Welome one and all.

There are many reasons why people stop coming to Church. Maybe they have had a bad experience in the past or maybe it is something that they did when they were young but don't feel the need to come anymore. Maybe they have just stoped believing in God. I think though that a lot of people have stoped coming because they just do not feel that welcomed. I think that this last reason is why a lot of people have stoped coming. Maybe they were not spoken to when they arrived. They had no idea what was going on and felt lost and all at sea. Maybe they were asked to move because this is their seat. Something that I have experienced myself in a Church where I was celebrating Mass I was asked to move even though the Church was completely empty. The person explaining that they had always sat there for the last 40 years. I have seen a couple who came to the church one week and never saw again and when I asked why when I met them in town they said because someone asked us to move and felt it was their church rather than our Church. So when we might complain that no one comes to the Church maybe we should look at what welcome we give. 

Sadly for many people  when they come to Church they get a sense of unwelcome rather than a sense of welcome and hospitality. It is true to say that the first impressions of a place stick. I was struck the other day by talking to someone who was now attending a different denomination because of the sense of unwelcome and hospitality that they had experienced in their own local catholic church and they were themselves Catholic.  
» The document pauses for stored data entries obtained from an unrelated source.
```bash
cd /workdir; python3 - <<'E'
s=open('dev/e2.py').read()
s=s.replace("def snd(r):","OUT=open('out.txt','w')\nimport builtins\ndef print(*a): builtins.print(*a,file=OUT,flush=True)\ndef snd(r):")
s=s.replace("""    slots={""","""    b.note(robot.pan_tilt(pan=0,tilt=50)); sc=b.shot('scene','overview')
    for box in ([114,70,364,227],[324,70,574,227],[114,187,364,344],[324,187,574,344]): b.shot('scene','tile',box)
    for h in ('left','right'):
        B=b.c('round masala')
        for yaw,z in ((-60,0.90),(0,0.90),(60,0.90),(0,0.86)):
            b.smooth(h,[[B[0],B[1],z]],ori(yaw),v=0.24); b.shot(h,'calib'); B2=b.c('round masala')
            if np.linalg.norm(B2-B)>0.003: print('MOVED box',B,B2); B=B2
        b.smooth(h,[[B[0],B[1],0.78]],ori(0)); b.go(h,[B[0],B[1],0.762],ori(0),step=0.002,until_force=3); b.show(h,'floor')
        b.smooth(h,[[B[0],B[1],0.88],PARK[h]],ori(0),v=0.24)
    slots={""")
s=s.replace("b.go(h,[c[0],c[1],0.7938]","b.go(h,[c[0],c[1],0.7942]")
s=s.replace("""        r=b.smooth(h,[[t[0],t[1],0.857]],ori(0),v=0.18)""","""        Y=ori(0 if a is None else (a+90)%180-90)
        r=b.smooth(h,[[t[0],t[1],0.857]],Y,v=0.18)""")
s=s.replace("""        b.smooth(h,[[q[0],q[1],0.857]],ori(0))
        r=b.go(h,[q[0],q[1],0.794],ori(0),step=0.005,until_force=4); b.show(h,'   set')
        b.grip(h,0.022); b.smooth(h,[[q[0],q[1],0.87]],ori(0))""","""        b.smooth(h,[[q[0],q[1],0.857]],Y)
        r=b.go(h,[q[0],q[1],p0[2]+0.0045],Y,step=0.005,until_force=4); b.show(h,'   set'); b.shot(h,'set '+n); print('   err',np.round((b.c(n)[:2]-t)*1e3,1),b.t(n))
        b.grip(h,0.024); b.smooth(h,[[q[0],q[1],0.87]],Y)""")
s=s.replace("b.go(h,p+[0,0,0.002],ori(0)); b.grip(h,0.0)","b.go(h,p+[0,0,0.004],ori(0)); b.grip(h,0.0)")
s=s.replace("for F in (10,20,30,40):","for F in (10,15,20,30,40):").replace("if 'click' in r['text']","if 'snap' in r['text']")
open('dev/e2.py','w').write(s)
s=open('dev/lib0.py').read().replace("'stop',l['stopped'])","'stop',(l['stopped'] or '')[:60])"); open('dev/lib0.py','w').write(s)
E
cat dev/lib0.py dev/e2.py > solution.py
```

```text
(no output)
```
Jesus says today that we should be open and welcoming to all people. It does not have to be a grand gesture but as Jesus says just by giving a cup of water can be enough. A simple act of kindness a simple act of hospitality can go a long way. This small deed can go along way in someones life. We can feel that we matter and we belong.  A simple good morning or getting to know the people that sit around you. The thing is that it may not be a big thing to us but it is to the person who receives the kindness and hospitality. 

Being a disciple requires a cost. We have to give something of ourselves in our hospitality. This involves sacrifice sometimes coming out of our comfort zones to bring Christ to others. No one said that being a Christian was going to be easy. Like a long distant runner who has to train hard to achieve their goal so to with the Christian to sacrifice as we have discovered is to give something of ourselves to another to take up our cross and help with another burden.  The other aspect to this is that when we welcome the stranger when we make someone a cup of tea who needs it when we are making some one welcome we are welcoming Christ himself for we are all born in the image and likeness of God.

But the Christian hospitality does not stop at the Church door. It must have an impact on our lives outside in the world. For some people it may be easy to show the gift of hospitality in the Church but its when we are out. Offering a seat on the bus going the extra mile to visit someone in hospital buying a sandwich for a homeless person. 

The basics of the Christian life are one of welcome we follow the example of Jesus we embrace the stranger and the poor the weak and the lonely for in doing so we a re welcoming him.  We are being Christ to others. 


So this Christian hospitality starts with us we need to think about those who are around us and be people of welcome not just in the Church but also in the places where we live and work. A simple test would be. So I know the people who sit around me at Mass? Do I welcome a new person when they arrive at Church? And this sense of welcome does it have an impact on my life after Sunday? Do I foster a spirit of welcome to all people.